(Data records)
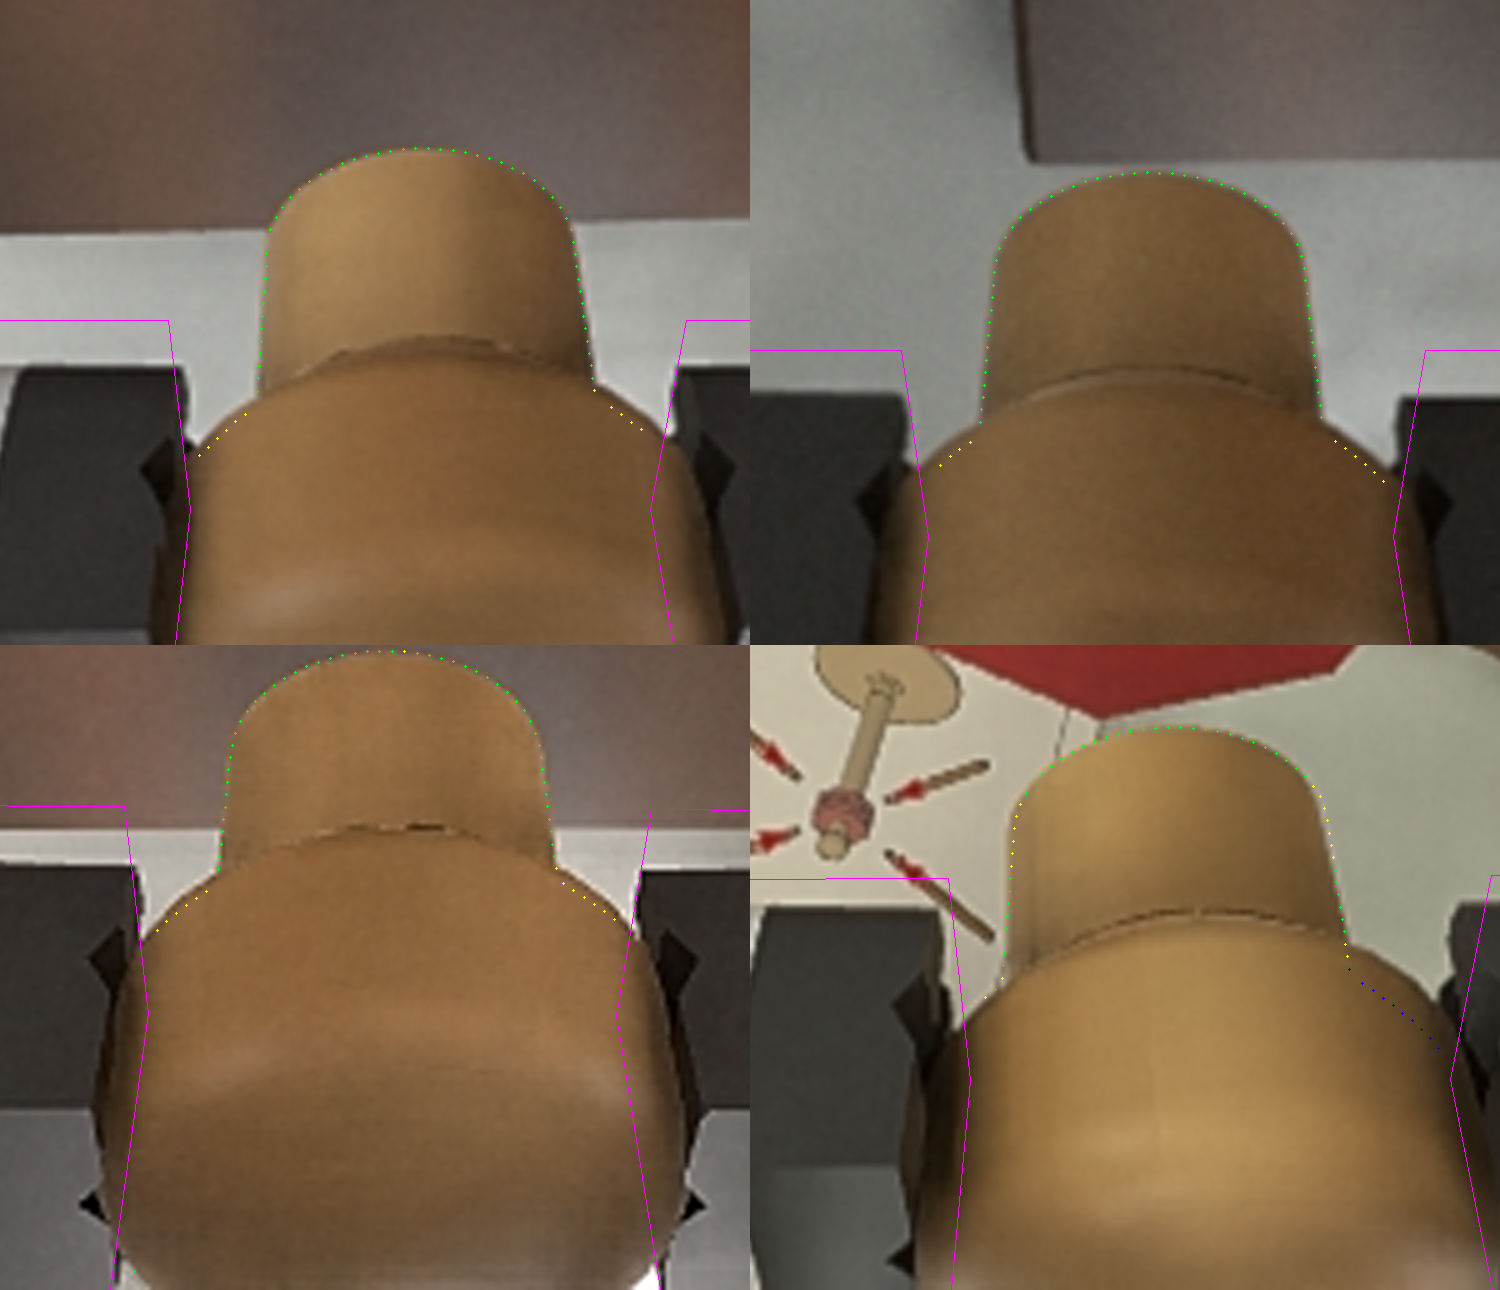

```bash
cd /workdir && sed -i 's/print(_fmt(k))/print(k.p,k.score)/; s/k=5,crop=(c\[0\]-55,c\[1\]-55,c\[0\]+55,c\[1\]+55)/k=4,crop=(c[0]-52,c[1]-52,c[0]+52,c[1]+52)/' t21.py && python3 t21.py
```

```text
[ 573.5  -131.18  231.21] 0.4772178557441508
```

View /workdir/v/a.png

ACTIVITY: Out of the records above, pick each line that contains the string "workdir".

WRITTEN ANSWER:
cd /workdir && sed -i 's/print(_fmt(k))/print(k.p,k.score)/; s/k=5,crop=(c\[0\]-55,c\[1\]-55,c\[0\]+55,c\[1\]+55)/k=4,crop=(c[0]-52,c[1]-52,c[0]+52,c[1]+52)/' t21.py && python3 t21.py
View /workdir/v/a.png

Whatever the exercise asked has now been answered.